The problem is lots of methods, including poll() and wait(), check self.returncode and then modify it. Any non-atomic read/modify action is inherently non-threadsafe. And _cleanup() calls poll() on all un-reaped child processes. If two threads happen to try and spawn subprocesses at once, these _cleanup() calls collide..

The way to fix this depends on how thread-safe you want to make it. If you want to share popen objects between threads to wait()/poll() with impunity from any thread, you should add a recursive lock attribute to the Popen instance and have it lock/release it at the start/end of every method call.

If you only care about using popen objects in one thread at a time, then all you need to fix is the nasty "every popen created calls poll() on every other living popen object regardless of what thread started them,
and poll() is not threadsafe" behaviour.

Removing _cleanup() is one way, but it will then not reap child processes that you del'ed all references to (except the one in subprocess._active) before you checked they were done.

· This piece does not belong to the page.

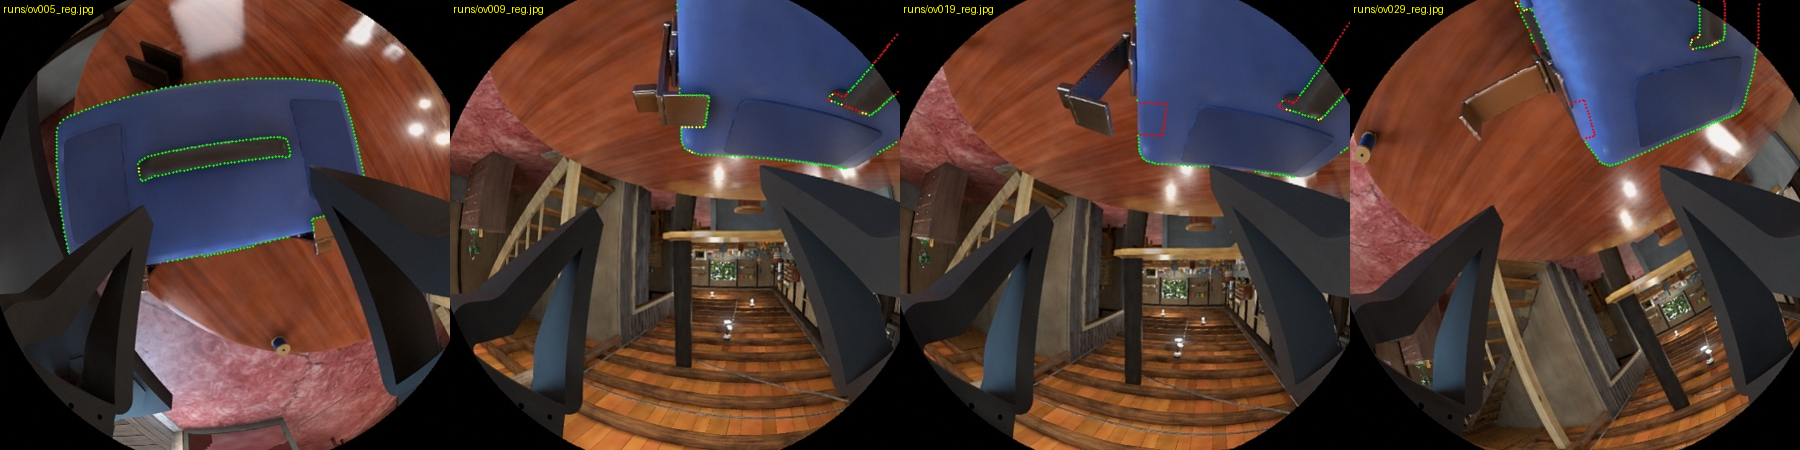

Probably another good idea is to not append and remove popen objects to _active directly, instead and add a popen.__del__() method that defers GC'ing of non-finished popen objects by adding them to _active. This
way, _active only contains un-reaped child processes that were due to be GC'ed. _cleanup() will then be responsible for polling and removing these popen objects from _active when they are done.

However, this alone will not fix things because you are still calling _cleanup() from different threads, it is still calling poll() on all these un-reaped processes, and poll() is not threadsafe. So... you either have to make poll() threadsafe (lock/unlock at the beginning/end of the method), or make _cleanup() threadsafe. The reason you can get away with making only _cleanup() threadsafe this way is _active will contain a list of processes that are not referenced anywhere else, so you know the only thing that will call poll() on them is the _cleanup() method.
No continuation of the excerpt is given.